Open isedwards opened 5 years ago
In our last project meeting we briefly discussed open source licences.
@githubetna suggested AGPL @Steve-Palmer suggested LGPL @isedwards mentioned that we may have multiple licences...
For example:
Also, some time ago we received advice to adopt a permissive licence until the final formal decision of licence is made. Starting with a permissive licence makes it easier to change licence in the future (as indicated by the arrows on the diagram in the comment above).
This is a hard one to give a definitive opinion on. By nature I lean towards collaboration via a permissive license. But then again there is still a small but finite risk that some actors with an exploitative bent may attempt to appropriate our code for their own purposes. Do the existing licences, or OpenWIS, protect us against patent trolls?
Provided that we have that level of protection, I would feel more confident about backing open licensing.
Will
On Tue, 25 Aug 2020 at 22:00, Ian Edwards notifications@github.com wrote:
In our last project meeting we briefly discussed open source licences.

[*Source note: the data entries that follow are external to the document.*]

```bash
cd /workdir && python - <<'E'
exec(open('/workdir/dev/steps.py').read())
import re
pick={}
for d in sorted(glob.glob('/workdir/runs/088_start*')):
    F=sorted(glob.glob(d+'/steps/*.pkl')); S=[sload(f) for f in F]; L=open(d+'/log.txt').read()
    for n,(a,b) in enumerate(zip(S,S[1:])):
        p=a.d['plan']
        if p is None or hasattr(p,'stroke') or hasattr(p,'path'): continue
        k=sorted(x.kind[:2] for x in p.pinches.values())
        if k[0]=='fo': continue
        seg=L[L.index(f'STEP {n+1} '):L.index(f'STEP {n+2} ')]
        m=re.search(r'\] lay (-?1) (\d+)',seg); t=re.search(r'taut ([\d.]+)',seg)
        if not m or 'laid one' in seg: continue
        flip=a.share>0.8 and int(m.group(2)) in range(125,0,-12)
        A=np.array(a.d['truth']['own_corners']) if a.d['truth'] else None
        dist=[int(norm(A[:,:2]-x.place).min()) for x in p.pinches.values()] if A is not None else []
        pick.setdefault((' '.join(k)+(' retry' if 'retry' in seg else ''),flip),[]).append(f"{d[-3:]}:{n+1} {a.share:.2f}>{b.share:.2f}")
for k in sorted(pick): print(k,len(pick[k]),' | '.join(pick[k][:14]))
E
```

@githubetna https://github.com/githubetna suggested AGPL https://opensource.org/licenses/AGPL-3.0 @Steve-Palmer https://github.com/Steve-Palmer suggested LGPL https://opensource.org/licenses/lgpl-license @isedwards https://github.com/isedwards mentioned that we may have multiple licences...
For example:
- The API could be released under a permissive licence to encourage maximum possible adoption
- Processes coming from existing software may continue to be made available under their exisiting licence (e.g. GPL3 for R-Instat)
Also, some time ago we received advice to adopt the permissive BSD licence until the final formal decision of licence is made. Starting with a permissive licence makes it easier to change licence in the future (as indicated by the arrows on the diagram in the comment above).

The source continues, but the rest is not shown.